After downplaying the COVID-19 pandemic that has taken more than 200,000 American lives, Trump still has rock solid support, even after contracting the illness himself. In the past four years, he has openly fawned vicious dictators such as Russian president Vladimir Putin, Turkish president Recep Tayyip Erdoğan, and North Korean supreme leader Kim Jong-un. He inappropriately deployed the military on American citizens during a moment of social unrest. He has failed to denounce white supremacy, separated immigrant parents from their children, consistently deployed racist rhetoric, and banned residents of seven Muslim-majority countries from entering the U.S. None of this seems to have eroded his base, even voters of color—exit polls show that Trump support from Black and Latino or Hispanic voters is up from 2016.

Meanwhile, California’s raging wildfires highlight Trump’s decision to withdraw the United States from the Paris climate agreement. His lack of transparency and demonization of the press can only be considered acceptable under an authoritarian regime. He regularly flaunts undemocratic values, and his narcissism seemingly knows no bounds. He has converted press briefings into a stage for his personal political reality show. In spite all of this, during his term in office, Trump still retained the backing of roughly half of the electorate.

Trump isn’t the cause; he is a reflection of past policymakers, values, and practices.

To be clear, most Americans recognize the danger Trump poses to democracy—he lost the popular vote in 2016, and all signs point to the same outcome for 2020. More voters than not understand the pain and suffering his quest to make America “great” has caused for women, immigrants, people of color, the poor, and the working class.

Still, the outsized support Trump has continued to receive exposes America’s “soul” for what it is. Trump’s racist rhetoric isn’t novel or unique. He isn’t the only billionaire that dodges millions in taxes. And, tragically, immigrants of color have always been treated worse than their white, Western European counterparts. With that in mind, historians won’t reference the day Trump took office when writing about the erosion of democratic traditions. Trump isn’t the cause; he is a reflection of past policymakers, values, and practices.

Trump’s now-predictable behavior will continue. In line with his values, he falsely declared victory in the middle of the night, essentially inviting violence, political and legal turmoil, and a horrible expectation that he won’t leave office peacefully if he loses now or even after a potential second term. These undemocratic pronouncements should not surprise us, nor should the seemingly undiminished support for those pronouncements—after all, this is the man who said, at a 2016 rally, “I could stand in the middle of 5th Avenue and shoot somebody and I wouldn’t lose voters.” America has proved him right.

If this election is about the “soul” of America, then even voting Donald Trump out of office is not enough.

Biden’s potential victory, meanwhile, will be made possible by America’s cities, populated by people of color.
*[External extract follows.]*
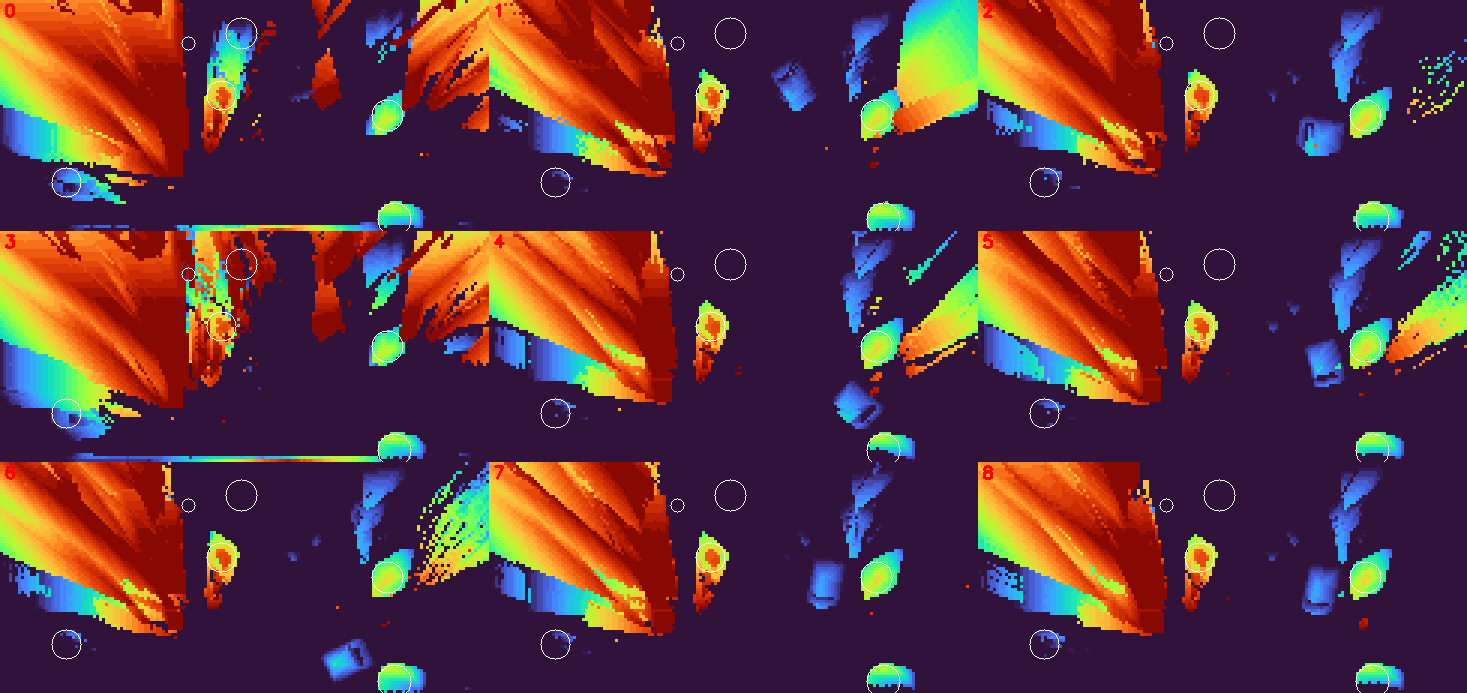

Trump has referred to these Black and brown neighborhoods as places infested by crime and rodents. They are not; these communities are places that elevate integrity, hope, hard work, and determination—values that the country must build upon.

If this election is about the “soul” of America, then even voting Donald Trump out of office is not enough. The president’s sustained support demonstrates that the mirror we hold up to America’s soul should force us to reflect on the beliefs, the systems, and the political practices that elected him. Biden’s support is enough evidence to say that America isn’t Trump, but Trump still represents a good part of America’s soul. Confronting that part means confronting the nation’s racism, xenophobia, and classism. If, someday, we prove successful in battling those demons, then Trump was the mirror America needed.